Everything old is new again. The folks who brought us the eXtreme Programming books were, among other things, promoting a set of best practices in software development. One of them, which they termed “Programming by Intention”, was not actually new, but was something that had been a very common coding technique in languages like COBOL and Smalltalk (usually called “top down” programming) years before.
(from the introduction of Programming by Intention)
Programming by Intention appears to be a rediscovery of top down programming where one starts with the top layer and goes down from there.
This was the way that code was written in the days of Pascal and its contemporaries. You started writing the main procedure (it happened to be located at the end of the file, by necessities of the language definition and compiler) and then write a procedure or function, which was then located before the code that called it.

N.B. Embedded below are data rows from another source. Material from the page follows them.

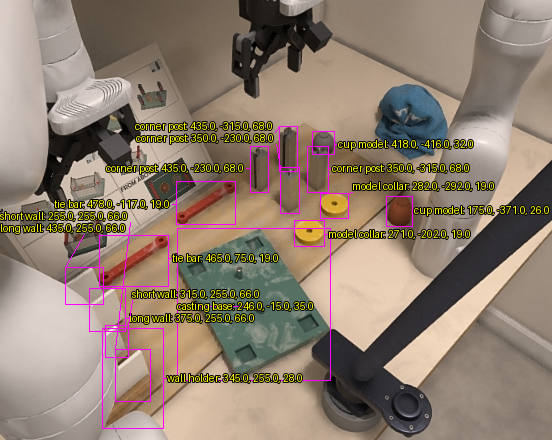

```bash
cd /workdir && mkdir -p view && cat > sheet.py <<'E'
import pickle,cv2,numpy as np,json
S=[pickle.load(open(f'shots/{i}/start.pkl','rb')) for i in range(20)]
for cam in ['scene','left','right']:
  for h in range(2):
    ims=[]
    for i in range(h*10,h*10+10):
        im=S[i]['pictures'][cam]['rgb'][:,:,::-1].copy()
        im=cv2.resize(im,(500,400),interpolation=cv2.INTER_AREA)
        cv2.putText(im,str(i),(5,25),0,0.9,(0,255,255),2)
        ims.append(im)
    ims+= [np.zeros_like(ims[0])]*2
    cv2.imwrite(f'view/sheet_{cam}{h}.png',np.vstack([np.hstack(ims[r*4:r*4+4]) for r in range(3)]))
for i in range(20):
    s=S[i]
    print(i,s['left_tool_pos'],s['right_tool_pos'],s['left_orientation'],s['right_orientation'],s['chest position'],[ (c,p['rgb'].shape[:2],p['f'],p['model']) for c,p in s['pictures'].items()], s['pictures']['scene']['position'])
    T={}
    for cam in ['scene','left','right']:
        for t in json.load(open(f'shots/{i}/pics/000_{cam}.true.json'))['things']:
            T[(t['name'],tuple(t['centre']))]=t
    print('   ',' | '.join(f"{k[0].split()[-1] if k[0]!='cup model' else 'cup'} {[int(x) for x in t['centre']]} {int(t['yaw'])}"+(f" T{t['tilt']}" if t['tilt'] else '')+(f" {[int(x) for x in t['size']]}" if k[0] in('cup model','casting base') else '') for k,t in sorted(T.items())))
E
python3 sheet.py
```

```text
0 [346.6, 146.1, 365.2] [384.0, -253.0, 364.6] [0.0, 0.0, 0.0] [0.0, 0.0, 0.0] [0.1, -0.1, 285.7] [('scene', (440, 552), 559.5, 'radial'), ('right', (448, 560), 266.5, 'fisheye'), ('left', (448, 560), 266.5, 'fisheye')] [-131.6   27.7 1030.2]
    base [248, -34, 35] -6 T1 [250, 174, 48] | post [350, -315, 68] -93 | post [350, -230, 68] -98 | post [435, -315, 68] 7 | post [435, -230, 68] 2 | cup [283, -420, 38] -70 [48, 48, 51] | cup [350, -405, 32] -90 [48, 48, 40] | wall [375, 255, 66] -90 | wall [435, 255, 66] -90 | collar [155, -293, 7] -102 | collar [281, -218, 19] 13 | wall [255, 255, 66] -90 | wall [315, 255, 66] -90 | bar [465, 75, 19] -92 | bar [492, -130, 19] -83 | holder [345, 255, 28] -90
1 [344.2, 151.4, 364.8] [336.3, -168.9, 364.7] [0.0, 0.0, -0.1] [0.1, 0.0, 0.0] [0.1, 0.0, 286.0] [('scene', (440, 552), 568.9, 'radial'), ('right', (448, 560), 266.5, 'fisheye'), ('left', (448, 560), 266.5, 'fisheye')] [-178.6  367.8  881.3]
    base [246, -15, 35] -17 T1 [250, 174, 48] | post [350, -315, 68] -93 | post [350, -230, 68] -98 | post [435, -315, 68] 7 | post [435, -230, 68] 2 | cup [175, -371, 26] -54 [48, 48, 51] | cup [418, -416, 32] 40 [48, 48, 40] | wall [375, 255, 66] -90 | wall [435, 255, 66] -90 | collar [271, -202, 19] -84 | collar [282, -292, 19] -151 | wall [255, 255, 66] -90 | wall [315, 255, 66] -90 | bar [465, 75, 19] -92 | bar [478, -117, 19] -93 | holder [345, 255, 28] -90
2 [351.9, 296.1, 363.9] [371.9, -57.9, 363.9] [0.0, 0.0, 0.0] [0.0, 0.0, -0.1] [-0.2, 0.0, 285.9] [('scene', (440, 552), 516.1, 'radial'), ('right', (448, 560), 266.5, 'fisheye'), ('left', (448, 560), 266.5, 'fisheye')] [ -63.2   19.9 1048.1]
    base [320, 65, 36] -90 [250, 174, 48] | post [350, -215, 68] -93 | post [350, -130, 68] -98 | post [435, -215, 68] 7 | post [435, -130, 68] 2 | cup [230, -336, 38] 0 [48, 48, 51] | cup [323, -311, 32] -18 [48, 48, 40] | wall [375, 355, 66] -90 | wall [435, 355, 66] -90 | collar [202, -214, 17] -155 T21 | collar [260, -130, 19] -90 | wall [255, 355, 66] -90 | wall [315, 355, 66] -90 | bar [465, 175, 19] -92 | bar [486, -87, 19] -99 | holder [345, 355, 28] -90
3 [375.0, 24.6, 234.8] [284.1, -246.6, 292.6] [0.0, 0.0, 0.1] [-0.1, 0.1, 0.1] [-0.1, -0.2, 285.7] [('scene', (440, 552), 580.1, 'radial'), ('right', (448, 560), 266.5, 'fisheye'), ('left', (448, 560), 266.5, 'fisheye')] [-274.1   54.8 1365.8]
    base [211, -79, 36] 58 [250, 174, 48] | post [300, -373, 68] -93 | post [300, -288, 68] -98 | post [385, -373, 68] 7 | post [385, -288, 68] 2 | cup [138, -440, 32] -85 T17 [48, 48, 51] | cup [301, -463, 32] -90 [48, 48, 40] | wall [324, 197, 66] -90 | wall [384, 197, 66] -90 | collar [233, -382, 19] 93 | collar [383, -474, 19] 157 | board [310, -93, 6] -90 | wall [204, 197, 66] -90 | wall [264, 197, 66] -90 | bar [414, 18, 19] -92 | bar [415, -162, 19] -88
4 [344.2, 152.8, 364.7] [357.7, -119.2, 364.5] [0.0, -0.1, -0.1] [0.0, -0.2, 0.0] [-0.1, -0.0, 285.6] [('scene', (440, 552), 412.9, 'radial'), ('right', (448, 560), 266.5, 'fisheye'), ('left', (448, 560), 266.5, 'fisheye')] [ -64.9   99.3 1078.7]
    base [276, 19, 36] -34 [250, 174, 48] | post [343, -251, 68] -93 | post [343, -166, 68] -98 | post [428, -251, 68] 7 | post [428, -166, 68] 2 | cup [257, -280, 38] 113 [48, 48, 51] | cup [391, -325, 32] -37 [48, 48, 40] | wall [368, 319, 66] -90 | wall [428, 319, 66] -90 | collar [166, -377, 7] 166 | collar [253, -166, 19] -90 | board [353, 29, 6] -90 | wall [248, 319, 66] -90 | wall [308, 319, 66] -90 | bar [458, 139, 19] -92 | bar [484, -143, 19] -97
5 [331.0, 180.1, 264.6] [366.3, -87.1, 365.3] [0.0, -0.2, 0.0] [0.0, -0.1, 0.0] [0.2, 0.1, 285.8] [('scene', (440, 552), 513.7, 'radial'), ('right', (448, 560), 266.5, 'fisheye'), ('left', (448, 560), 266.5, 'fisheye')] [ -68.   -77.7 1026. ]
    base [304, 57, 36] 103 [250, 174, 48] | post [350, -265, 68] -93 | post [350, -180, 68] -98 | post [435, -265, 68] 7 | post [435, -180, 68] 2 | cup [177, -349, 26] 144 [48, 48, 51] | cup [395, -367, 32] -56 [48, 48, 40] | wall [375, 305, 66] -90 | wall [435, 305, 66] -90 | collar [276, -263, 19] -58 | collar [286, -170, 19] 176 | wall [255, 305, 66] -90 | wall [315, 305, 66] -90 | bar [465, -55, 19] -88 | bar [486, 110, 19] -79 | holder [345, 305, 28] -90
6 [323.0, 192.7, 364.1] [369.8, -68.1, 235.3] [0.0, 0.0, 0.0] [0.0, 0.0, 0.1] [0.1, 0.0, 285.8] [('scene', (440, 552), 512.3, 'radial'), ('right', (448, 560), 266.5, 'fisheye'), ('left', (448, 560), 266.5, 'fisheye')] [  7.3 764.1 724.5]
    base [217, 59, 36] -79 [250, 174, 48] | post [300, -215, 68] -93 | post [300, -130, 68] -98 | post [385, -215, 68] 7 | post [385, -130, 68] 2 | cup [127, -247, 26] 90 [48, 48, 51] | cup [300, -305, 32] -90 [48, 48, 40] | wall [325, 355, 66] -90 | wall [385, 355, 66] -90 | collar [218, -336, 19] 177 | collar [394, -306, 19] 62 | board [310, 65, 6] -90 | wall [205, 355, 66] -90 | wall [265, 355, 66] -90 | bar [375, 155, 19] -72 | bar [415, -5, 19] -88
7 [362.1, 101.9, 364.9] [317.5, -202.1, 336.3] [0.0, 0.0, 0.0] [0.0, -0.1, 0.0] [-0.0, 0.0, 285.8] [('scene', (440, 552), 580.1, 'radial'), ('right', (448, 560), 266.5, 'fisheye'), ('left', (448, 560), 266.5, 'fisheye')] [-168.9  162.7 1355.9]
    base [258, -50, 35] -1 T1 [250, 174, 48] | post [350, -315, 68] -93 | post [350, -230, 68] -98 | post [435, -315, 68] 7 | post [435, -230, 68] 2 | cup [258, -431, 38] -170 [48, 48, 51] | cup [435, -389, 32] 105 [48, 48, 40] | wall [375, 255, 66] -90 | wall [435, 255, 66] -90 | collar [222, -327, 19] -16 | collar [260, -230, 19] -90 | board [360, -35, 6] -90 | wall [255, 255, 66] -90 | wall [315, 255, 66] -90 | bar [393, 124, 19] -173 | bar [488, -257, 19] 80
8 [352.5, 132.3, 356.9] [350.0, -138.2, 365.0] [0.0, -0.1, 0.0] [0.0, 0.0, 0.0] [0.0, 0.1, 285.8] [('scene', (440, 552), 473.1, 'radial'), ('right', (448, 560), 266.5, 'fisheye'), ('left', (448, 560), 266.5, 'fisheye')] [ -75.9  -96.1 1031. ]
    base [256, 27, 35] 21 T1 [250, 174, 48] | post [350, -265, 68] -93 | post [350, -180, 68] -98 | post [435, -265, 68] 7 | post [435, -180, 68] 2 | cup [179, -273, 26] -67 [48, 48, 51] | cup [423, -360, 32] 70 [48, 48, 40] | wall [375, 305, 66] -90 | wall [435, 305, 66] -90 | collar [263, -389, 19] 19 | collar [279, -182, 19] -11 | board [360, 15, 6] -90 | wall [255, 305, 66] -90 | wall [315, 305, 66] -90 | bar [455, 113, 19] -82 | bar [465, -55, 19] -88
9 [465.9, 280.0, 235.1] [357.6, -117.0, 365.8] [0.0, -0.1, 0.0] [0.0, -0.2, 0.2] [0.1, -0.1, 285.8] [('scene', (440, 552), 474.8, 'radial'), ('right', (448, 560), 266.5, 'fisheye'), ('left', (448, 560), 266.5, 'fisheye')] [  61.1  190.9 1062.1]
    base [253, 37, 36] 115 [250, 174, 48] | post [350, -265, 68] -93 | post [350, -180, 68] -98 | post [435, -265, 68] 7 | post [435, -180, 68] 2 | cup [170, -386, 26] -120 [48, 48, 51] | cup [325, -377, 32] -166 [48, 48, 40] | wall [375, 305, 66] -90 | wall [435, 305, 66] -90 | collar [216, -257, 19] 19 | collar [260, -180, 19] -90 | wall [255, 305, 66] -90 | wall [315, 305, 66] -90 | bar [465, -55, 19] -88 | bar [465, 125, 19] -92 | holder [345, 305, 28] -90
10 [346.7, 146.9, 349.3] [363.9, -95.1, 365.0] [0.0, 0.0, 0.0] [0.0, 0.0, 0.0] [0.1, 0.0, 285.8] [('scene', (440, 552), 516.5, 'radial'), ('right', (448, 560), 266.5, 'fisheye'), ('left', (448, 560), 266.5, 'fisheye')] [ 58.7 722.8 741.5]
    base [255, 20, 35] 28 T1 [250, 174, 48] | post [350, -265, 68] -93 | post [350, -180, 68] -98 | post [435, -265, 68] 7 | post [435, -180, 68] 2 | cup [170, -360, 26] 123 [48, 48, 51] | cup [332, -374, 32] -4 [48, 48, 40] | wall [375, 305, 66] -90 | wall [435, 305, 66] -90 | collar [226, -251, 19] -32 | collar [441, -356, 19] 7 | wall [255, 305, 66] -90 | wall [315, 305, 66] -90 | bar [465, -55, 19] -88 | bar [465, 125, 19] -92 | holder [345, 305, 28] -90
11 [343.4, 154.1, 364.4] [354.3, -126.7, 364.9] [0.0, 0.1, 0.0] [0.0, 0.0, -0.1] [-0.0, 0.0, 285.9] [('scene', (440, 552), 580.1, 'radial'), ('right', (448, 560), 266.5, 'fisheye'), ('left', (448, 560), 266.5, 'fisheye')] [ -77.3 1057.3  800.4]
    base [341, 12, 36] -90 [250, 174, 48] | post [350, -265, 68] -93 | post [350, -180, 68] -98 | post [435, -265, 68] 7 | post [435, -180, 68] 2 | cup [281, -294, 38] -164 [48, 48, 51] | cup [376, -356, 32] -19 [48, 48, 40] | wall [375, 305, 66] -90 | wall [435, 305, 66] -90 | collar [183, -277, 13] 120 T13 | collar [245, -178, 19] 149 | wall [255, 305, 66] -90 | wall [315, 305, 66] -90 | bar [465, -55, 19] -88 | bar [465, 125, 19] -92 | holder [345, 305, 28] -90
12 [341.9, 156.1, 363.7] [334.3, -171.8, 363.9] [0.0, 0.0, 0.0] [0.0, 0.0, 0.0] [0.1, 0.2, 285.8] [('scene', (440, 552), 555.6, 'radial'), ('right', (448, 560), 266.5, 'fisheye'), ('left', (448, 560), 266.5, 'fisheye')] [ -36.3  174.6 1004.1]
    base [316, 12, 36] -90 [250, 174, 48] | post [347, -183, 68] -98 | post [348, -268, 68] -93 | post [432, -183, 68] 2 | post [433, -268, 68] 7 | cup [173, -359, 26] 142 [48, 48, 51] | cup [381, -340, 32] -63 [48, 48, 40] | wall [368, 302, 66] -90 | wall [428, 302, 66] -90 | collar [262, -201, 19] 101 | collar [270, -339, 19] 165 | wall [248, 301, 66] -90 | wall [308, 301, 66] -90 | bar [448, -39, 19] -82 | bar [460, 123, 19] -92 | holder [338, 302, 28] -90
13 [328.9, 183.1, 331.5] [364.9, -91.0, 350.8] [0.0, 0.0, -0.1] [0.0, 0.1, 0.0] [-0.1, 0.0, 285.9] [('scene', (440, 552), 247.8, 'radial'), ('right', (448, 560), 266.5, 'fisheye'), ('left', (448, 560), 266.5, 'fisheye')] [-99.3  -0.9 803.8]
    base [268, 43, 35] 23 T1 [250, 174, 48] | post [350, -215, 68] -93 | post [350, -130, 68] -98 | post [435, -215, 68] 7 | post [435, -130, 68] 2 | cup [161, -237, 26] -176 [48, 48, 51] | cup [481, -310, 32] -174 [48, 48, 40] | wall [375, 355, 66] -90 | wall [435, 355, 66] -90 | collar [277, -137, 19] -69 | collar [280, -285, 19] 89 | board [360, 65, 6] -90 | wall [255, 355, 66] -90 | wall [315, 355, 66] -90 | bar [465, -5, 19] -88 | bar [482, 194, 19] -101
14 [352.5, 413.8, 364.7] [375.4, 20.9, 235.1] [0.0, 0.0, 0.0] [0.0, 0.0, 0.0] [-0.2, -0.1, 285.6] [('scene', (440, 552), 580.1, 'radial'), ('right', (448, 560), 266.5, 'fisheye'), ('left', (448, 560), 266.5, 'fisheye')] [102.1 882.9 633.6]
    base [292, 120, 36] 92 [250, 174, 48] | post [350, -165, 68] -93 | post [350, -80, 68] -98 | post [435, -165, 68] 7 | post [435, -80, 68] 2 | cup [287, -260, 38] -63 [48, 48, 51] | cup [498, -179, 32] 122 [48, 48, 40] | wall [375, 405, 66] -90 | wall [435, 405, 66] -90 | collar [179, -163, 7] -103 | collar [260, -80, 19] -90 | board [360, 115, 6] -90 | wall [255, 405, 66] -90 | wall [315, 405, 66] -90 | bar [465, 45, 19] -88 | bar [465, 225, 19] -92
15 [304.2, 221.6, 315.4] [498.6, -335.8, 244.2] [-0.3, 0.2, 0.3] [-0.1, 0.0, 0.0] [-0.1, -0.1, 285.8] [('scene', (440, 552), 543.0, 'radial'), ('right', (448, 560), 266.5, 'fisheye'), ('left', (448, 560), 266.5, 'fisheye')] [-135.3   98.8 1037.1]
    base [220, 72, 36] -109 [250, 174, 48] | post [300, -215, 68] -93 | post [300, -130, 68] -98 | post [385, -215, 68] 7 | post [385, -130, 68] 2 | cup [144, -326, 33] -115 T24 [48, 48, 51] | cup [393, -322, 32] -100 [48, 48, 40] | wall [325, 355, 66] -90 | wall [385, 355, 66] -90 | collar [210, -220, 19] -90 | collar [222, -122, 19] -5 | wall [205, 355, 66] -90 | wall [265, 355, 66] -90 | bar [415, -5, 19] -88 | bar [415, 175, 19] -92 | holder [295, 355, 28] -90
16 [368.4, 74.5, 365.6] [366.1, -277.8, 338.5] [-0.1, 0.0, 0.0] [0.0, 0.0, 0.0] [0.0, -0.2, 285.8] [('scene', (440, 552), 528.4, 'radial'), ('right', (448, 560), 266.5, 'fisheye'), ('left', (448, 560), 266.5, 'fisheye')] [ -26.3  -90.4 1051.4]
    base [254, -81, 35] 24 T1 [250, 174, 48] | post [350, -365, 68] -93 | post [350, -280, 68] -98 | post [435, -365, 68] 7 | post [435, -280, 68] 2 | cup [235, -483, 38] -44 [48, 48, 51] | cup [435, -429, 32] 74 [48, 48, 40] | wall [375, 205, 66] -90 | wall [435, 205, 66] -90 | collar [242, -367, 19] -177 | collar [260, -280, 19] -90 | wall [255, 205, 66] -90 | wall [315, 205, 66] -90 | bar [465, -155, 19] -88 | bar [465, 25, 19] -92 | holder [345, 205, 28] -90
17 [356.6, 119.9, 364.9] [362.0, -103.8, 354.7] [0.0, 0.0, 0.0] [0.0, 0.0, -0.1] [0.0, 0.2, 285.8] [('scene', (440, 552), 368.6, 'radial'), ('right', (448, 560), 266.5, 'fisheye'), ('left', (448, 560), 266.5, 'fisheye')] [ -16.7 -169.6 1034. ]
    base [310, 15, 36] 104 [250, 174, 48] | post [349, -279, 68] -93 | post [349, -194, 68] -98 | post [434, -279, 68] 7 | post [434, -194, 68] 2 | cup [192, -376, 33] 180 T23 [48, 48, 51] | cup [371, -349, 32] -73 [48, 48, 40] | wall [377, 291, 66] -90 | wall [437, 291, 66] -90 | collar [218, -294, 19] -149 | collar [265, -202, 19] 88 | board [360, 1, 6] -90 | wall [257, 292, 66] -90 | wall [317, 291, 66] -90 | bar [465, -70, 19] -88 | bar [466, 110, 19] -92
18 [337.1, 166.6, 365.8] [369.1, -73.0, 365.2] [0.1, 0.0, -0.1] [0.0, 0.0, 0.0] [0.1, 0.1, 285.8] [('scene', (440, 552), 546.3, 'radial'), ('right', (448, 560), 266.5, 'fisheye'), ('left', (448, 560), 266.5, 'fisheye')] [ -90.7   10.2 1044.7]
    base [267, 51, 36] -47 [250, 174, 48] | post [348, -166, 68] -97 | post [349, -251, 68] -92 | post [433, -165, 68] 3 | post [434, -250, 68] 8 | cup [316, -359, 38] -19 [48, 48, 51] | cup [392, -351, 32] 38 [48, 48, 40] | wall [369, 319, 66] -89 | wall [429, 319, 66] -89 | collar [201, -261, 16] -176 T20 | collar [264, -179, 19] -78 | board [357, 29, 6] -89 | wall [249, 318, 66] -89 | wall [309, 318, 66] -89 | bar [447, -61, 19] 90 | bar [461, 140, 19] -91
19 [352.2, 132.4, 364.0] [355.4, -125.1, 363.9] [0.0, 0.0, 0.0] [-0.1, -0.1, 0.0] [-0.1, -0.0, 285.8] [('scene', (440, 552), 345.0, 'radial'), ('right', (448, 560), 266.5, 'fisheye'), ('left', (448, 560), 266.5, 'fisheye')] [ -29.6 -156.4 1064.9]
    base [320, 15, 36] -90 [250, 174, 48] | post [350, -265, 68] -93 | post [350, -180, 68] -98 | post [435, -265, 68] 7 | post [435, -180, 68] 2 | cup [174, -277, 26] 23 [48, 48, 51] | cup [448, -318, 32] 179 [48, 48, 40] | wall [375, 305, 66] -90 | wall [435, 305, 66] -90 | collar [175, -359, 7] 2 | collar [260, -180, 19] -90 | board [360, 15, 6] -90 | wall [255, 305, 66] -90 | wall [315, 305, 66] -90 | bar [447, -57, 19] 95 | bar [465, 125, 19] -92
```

This contrasts with the 'bottom up design' model that OO emphasizes - building the building blocks first, and then building them up from there.
It would be a misconception and misapplication of Programming by Intention to use this to lay a structural framework to the code. Unless the language defines it (a la pascal), it doesn't matter what order the methods are declared in. Readability (and consistency between programmers) is key.
With modern IDEs, one can see the outline of the code quickly and easily. Hitting F3 in eclipse will open up the definition of a method call no matter where it is located in the code. To this extent, the organization of the methods is unimportant. If there is an order use the following guideline:
- Program within the language constraints.
- Program within the language conventions.
- Program within the team's style constraints.
- Program consistently.
If you order top down or bottom up or depth first or breath first or alphabetical, do it. And stick with it.